An update from the war between the sexes:
Family Giving Credit Where It's Due: Men Do More Housework Than Women Think The Wall Street Journal Online By Sue Shellenbarger
Men are finally getting some credit for helping out around the house.
A new study proves for the first time that men actually do a bigger share of household chores than their wives admit. Shedding new light on the decades-old battle between men and women over housework, the study of 265 married couples with children, published this month in the Journal of Marriage and Family, shows that wives estimate, when asked, that their husbands do 33% of the housework. But when researchers tracked men's actual housework time, they found husbands were shouldering 39% of the chore load.
Husbands aren't getting off the hook entirely, though. They still give themselves too much credit, the study shows, claiming they do 42% of the work around the house.
The study by sociology professors Yun-Suk Lee, University of Seoul, Korea, and Linda Waite, University of Chicago, compared spouses' answers on a survey with data from an "experience sampling method." With this approach, people wear watches that beep randomly once every two hours, then write down what they're doing.
Researchers used the answers to estimate time spent during one week on chores, including washing dishes, cleaning the house, laundry, cooking, shopping, family paperwork and maintenance. They found wives not only underestimate their husbands' contribution, but overestimate their own, saying they carry 67% of the load, rather than the 61% indicated by the study.
The fact that women still do the majority of housework despite their expanded duties as breadwinners has fueled tensions in millions of homes. But many men have long insisted that they do more than their wives give them credit for. This is the first study to demonstrate it.

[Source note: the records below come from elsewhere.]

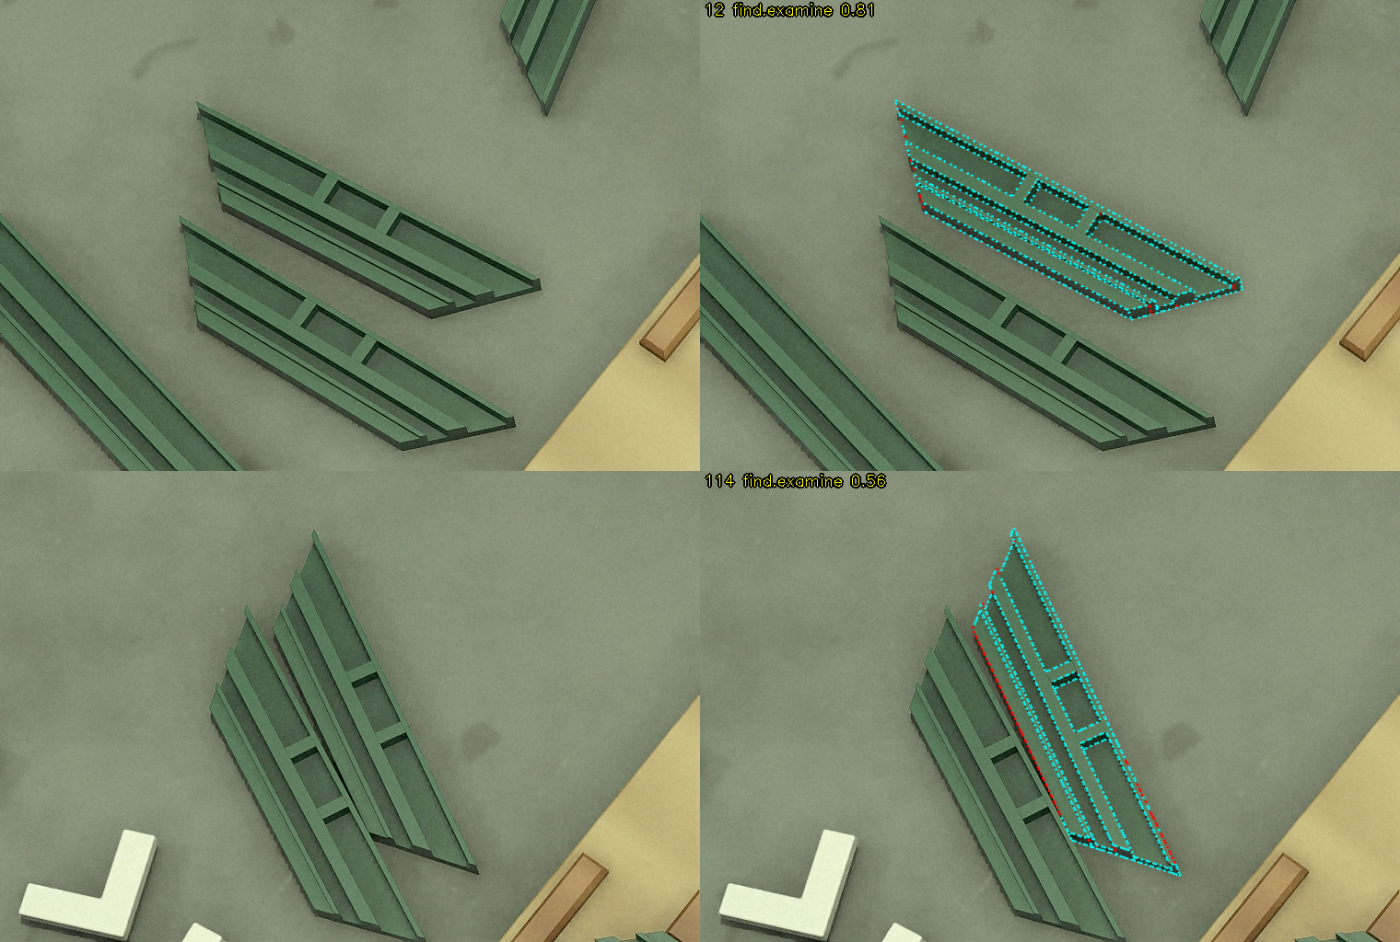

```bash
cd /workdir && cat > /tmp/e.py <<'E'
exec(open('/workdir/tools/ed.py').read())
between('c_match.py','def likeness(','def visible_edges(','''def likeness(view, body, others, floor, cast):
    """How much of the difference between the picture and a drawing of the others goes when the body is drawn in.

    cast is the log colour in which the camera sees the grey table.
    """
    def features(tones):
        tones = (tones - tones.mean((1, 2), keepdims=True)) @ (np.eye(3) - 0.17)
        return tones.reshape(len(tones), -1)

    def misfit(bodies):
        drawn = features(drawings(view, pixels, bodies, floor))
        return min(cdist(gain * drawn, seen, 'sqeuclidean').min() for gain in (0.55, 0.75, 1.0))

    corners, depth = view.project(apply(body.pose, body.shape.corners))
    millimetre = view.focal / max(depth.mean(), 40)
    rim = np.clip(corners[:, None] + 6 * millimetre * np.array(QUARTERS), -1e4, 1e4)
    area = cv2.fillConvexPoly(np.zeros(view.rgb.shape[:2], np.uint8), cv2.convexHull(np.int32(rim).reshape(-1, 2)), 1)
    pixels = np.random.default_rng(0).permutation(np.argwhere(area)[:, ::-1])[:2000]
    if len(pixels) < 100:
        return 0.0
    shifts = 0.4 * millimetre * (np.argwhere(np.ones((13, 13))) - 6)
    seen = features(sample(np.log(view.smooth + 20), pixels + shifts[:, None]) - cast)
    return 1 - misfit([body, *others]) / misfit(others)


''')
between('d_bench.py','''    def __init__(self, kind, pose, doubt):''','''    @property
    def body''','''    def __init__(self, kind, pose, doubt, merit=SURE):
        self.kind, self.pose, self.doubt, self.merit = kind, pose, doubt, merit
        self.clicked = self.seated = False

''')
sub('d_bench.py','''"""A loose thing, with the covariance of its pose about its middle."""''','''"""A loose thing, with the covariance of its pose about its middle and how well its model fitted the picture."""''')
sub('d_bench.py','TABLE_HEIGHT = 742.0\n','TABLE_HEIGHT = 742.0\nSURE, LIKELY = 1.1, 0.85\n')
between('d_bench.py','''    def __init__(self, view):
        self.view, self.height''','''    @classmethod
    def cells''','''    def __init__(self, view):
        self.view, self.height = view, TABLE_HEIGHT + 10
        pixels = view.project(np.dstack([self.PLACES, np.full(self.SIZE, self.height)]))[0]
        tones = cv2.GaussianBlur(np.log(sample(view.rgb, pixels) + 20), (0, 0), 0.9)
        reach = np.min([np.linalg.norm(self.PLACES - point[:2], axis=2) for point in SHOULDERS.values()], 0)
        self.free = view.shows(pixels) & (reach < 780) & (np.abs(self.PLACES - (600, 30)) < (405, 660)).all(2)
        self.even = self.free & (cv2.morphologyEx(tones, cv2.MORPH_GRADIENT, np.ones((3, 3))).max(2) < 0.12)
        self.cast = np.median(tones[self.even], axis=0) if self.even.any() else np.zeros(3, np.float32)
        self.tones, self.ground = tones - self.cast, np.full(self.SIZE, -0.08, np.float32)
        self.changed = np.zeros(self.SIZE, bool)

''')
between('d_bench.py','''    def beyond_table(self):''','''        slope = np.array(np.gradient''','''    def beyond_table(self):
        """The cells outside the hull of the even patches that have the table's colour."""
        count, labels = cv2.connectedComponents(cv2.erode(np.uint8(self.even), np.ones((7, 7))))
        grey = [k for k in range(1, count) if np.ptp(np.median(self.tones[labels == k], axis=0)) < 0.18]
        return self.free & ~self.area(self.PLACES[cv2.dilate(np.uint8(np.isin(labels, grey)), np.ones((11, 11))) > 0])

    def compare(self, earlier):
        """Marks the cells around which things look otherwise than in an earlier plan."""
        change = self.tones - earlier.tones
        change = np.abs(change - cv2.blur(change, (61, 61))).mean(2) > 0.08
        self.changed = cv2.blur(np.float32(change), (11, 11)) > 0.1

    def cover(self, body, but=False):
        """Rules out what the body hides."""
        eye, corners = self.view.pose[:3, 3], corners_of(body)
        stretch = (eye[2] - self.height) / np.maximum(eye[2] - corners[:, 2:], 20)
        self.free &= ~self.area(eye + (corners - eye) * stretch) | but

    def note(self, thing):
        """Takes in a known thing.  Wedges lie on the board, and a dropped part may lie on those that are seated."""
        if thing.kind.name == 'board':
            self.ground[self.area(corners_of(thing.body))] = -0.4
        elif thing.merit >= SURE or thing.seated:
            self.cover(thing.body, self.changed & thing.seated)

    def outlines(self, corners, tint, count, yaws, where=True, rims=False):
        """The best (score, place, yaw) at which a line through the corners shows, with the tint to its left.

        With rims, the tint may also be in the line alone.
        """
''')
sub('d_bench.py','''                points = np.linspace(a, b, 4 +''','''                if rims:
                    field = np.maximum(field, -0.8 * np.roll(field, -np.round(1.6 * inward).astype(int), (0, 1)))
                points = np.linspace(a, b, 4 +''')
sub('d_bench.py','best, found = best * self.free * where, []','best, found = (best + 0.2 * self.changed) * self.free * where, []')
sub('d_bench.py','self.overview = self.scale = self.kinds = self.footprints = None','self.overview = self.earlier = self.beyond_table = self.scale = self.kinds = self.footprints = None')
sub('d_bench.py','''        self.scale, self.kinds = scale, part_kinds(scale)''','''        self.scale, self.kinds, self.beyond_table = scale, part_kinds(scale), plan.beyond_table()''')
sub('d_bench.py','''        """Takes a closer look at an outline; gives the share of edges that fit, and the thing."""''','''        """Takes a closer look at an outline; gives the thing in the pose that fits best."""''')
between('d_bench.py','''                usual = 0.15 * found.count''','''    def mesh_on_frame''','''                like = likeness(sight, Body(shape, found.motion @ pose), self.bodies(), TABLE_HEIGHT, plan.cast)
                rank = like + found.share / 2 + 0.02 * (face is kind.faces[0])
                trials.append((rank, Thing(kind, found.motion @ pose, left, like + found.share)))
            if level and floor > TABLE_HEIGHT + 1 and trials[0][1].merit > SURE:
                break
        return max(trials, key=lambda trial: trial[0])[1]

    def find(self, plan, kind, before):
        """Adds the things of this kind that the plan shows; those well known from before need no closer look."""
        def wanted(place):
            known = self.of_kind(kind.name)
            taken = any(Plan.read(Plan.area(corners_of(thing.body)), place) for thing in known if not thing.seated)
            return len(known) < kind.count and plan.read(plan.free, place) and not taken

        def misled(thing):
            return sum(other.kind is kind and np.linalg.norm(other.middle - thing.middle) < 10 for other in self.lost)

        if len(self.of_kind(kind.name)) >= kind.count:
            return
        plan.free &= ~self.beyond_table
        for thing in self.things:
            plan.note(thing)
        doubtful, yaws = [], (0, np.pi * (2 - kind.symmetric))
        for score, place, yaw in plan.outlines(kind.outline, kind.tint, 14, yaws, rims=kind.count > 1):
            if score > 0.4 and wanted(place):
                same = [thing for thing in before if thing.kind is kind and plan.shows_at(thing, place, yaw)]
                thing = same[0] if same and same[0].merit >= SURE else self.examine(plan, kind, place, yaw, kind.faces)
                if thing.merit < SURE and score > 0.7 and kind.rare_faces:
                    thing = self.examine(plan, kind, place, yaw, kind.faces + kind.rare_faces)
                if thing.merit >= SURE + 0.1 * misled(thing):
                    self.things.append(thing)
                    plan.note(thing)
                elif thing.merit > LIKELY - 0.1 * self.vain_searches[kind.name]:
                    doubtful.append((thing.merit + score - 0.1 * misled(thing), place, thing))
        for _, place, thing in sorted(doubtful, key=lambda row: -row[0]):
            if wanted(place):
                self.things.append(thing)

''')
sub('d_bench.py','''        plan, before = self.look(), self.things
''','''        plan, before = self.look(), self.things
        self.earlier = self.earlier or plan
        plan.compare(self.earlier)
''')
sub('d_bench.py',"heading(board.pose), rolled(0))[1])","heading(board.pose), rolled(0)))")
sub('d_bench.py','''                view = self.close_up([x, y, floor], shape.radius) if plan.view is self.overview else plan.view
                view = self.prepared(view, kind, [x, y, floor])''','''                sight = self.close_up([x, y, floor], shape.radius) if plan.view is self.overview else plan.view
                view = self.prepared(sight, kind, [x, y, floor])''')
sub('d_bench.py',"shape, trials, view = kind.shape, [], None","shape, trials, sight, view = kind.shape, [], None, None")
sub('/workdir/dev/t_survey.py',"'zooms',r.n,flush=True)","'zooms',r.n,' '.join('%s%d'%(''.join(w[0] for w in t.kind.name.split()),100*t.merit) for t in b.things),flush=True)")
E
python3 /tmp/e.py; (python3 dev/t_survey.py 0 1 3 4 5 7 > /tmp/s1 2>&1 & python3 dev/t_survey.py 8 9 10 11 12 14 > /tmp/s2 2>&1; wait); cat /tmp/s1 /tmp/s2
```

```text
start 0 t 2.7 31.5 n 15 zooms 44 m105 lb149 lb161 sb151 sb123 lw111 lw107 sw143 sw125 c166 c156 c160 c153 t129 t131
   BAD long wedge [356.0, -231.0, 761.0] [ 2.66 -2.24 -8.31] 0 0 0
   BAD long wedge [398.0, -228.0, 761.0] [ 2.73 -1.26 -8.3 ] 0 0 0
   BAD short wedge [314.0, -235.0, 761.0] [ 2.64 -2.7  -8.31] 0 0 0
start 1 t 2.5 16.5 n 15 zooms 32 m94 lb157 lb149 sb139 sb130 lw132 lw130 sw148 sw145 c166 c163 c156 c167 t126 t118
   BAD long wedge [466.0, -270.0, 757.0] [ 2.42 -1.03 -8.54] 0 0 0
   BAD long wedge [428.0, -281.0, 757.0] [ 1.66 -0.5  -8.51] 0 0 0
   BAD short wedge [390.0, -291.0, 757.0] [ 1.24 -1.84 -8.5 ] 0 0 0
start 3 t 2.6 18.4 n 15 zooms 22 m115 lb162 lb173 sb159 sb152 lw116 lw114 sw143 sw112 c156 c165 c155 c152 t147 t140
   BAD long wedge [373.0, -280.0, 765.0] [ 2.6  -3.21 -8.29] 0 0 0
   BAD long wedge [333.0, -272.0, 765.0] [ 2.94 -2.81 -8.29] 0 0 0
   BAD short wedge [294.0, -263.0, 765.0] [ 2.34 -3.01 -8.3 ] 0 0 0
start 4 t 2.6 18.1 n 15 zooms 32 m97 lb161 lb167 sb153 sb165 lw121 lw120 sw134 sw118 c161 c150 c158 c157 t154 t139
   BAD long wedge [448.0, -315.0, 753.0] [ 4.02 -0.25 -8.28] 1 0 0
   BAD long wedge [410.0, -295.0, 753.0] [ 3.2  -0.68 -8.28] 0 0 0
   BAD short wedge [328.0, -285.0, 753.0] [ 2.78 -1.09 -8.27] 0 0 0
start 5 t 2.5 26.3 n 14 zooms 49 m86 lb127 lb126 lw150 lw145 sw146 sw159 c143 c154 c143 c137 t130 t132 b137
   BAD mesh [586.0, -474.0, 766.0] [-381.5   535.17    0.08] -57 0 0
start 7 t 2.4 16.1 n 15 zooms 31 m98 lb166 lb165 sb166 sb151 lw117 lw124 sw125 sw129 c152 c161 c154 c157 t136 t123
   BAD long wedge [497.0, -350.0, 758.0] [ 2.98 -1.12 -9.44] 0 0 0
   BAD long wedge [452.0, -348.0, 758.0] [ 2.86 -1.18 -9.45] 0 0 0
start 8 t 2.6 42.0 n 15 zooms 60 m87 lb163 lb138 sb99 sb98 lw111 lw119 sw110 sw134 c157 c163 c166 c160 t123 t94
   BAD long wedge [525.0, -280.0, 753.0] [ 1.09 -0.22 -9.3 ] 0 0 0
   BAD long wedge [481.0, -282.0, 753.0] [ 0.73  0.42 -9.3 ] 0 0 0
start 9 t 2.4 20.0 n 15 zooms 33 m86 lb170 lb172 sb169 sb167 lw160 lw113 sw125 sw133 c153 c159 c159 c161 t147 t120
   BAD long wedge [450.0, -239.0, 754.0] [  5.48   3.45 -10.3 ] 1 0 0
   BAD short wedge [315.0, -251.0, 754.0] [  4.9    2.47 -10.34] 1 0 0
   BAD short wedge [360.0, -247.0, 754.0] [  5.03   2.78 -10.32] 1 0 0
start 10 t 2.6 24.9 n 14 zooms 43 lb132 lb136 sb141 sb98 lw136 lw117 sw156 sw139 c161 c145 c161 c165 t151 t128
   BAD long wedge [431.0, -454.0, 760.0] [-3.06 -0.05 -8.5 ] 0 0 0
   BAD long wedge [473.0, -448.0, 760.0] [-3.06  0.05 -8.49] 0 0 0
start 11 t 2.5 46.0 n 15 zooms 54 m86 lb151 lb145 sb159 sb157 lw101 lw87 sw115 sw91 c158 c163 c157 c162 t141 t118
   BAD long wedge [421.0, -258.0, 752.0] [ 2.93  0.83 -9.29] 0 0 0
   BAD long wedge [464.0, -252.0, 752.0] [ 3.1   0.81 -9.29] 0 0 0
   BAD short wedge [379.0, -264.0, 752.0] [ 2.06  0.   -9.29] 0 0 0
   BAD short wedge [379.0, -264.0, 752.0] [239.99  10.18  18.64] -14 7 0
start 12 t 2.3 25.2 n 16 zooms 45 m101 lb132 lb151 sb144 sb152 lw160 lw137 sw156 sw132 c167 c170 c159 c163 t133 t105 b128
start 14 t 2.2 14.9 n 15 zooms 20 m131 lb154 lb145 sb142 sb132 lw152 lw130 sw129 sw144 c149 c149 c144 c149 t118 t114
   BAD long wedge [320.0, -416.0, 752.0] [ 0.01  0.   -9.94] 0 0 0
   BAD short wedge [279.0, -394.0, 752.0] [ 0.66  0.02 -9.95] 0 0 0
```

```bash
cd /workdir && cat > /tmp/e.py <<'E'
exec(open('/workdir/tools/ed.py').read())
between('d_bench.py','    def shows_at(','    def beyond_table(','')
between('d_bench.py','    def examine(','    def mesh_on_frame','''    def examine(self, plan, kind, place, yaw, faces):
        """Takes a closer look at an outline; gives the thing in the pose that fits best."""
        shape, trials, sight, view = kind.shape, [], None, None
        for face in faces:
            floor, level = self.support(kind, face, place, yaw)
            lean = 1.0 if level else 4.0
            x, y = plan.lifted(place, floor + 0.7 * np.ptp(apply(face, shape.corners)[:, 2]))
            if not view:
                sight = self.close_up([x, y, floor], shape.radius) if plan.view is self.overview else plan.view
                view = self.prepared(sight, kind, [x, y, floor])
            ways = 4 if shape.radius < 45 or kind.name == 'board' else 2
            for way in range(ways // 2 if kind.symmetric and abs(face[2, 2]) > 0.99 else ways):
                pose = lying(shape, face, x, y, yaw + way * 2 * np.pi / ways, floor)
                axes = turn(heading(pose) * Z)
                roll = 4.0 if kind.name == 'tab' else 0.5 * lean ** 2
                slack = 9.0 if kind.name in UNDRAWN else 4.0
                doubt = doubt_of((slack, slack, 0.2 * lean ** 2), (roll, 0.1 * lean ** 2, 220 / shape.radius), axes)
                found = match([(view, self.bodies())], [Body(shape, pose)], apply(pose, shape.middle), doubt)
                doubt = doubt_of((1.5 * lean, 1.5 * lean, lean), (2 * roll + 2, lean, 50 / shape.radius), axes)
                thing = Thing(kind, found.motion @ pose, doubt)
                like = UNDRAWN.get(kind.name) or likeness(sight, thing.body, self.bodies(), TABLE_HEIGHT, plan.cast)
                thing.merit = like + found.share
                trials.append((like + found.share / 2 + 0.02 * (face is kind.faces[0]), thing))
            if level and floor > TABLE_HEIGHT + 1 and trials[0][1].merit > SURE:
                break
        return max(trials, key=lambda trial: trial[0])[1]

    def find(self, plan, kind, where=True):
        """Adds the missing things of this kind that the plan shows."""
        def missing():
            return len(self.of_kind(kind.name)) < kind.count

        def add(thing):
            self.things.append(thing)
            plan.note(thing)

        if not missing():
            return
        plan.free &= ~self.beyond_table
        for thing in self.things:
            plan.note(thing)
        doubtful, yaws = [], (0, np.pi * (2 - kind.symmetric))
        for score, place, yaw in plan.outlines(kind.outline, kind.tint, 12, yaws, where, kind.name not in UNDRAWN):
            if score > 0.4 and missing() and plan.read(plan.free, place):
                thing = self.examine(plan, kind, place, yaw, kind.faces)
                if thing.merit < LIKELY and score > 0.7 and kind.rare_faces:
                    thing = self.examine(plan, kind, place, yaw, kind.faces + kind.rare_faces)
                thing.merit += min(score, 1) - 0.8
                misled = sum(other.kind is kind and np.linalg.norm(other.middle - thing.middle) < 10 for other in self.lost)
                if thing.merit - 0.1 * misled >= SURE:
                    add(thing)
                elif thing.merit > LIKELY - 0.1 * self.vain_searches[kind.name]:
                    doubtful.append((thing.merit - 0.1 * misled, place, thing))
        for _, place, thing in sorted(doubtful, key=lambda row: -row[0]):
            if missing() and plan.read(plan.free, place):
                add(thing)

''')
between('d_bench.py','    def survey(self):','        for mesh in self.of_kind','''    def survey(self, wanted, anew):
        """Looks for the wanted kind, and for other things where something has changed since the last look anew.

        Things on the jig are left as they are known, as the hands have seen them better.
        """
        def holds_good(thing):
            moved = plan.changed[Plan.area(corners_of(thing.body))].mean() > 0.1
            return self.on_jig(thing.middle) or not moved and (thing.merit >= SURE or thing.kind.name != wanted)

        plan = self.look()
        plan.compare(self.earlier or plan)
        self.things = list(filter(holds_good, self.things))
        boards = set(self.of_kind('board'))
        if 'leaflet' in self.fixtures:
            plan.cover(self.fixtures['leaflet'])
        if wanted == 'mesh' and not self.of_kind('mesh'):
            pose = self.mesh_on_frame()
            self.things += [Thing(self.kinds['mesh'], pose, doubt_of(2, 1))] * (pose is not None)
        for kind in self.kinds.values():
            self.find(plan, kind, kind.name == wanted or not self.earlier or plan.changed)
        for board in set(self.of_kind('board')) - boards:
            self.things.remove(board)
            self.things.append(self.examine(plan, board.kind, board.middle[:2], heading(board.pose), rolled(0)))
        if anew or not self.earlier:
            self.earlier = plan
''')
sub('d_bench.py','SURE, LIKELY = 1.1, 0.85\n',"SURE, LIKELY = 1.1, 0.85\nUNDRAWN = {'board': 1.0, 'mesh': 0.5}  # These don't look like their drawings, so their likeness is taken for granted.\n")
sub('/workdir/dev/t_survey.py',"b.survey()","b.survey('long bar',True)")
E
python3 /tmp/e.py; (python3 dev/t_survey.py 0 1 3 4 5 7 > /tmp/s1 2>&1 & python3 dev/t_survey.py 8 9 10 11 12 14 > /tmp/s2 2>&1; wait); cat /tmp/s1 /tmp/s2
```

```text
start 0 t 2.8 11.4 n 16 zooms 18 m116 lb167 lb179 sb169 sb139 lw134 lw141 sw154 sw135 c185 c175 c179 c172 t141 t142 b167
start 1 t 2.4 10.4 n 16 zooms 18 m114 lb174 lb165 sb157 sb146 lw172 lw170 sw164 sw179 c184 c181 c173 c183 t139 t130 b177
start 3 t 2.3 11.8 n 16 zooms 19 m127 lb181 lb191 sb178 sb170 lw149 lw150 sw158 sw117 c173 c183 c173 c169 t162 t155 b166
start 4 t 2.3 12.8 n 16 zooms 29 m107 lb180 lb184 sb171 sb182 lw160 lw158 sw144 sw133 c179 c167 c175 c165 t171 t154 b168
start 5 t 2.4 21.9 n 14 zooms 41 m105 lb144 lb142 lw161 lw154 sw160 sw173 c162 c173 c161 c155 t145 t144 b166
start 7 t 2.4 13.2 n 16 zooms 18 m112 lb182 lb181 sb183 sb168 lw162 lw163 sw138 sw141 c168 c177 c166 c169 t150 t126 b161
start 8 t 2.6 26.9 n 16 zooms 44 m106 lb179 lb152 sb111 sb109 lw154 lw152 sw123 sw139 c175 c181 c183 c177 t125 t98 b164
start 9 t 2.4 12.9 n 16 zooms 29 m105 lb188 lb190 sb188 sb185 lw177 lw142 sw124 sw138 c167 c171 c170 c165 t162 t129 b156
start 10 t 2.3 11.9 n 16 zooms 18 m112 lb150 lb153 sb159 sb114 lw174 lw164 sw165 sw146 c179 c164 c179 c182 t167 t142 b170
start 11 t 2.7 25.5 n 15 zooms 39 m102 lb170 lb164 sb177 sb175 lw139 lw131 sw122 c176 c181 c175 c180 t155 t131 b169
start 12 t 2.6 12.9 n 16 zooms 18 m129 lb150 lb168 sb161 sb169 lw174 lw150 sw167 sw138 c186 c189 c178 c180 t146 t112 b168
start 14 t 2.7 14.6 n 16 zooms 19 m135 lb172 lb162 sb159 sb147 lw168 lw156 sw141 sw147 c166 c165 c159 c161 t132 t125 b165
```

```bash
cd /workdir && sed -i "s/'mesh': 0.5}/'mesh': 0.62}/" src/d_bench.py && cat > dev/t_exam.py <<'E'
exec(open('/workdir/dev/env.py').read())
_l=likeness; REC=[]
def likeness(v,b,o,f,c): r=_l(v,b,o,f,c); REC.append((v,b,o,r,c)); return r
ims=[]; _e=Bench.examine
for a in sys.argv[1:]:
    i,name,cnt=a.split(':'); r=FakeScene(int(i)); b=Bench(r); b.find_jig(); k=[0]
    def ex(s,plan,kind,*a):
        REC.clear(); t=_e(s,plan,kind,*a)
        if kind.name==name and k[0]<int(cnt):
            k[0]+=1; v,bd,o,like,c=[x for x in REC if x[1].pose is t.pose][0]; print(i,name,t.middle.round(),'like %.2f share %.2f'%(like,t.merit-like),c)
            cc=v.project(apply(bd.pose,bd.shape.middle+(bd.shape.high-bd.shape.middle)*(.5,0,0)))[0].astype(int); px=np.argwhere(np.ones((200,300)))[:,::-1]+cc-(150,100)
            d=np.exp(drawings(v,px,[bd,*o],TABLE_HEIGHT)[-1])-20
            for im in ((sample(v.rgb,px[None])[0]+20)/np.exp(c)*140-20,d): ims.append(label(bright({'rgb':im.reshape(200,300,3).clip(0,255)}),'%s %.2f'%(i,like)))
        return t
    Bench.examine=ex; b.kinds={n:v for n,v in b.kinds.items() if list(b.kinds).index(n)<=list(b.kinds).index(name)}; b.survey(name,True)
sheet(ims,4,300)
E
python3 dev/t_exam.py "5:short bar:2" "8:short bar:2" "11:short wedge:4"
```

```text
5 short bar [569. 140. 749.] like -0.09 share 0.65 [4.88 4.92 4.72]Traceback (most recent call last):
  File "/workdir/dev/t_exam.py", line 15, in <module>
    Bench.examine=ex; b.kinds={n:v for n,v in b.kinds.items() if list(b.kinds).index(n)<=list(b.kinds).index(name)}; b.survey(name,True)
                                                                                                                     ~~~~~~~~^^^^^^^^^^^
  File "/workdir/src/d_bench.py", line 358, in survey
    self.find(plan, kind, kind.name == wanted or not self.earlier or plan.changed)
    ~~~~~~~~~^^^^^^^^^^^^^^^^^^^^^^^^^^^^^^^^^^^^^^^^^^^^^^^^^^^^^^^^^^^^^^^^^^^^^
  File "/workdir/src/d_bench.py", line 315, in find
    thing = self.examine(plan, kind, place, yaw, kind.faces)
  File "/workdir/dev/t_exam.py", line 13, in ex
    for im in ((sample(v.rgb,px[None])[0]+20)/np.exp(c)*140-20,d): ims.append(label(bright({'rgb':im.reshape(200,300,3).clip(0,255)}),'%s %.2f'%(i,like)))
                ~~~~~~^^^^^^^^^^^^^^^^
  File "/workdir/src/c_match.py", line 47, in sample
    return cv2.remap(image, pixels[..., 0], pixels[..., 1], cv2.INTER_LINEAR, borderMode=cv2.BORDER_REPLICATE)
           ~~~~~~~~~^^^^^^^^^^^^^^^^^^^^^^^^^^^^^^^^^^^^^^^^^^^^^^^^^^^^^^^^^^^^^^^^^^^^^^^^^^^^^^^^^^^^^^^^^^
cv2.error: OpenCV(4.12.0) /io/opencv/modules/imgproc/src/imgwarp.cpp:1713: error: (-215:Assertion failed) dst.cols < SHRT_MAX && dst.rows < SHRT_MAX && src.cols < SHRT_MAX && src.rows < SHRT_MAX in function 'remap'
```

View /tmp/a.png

Bill Rogers and Joan Cummins, a Plymouth, Mich., couple, know the problem all too well. Mr. Rogers does a big chunk of the housework, including shopping, weekday cooking, yardwork and his own laundry, and Ms. Cummins admits she undervalues his role. But so many of the mundane tasks that must be done immediately fall to her, Ms. Cummins says, such as cleaning the kitchen, that she becomes resentful. "It's the everyday things that get under your skin."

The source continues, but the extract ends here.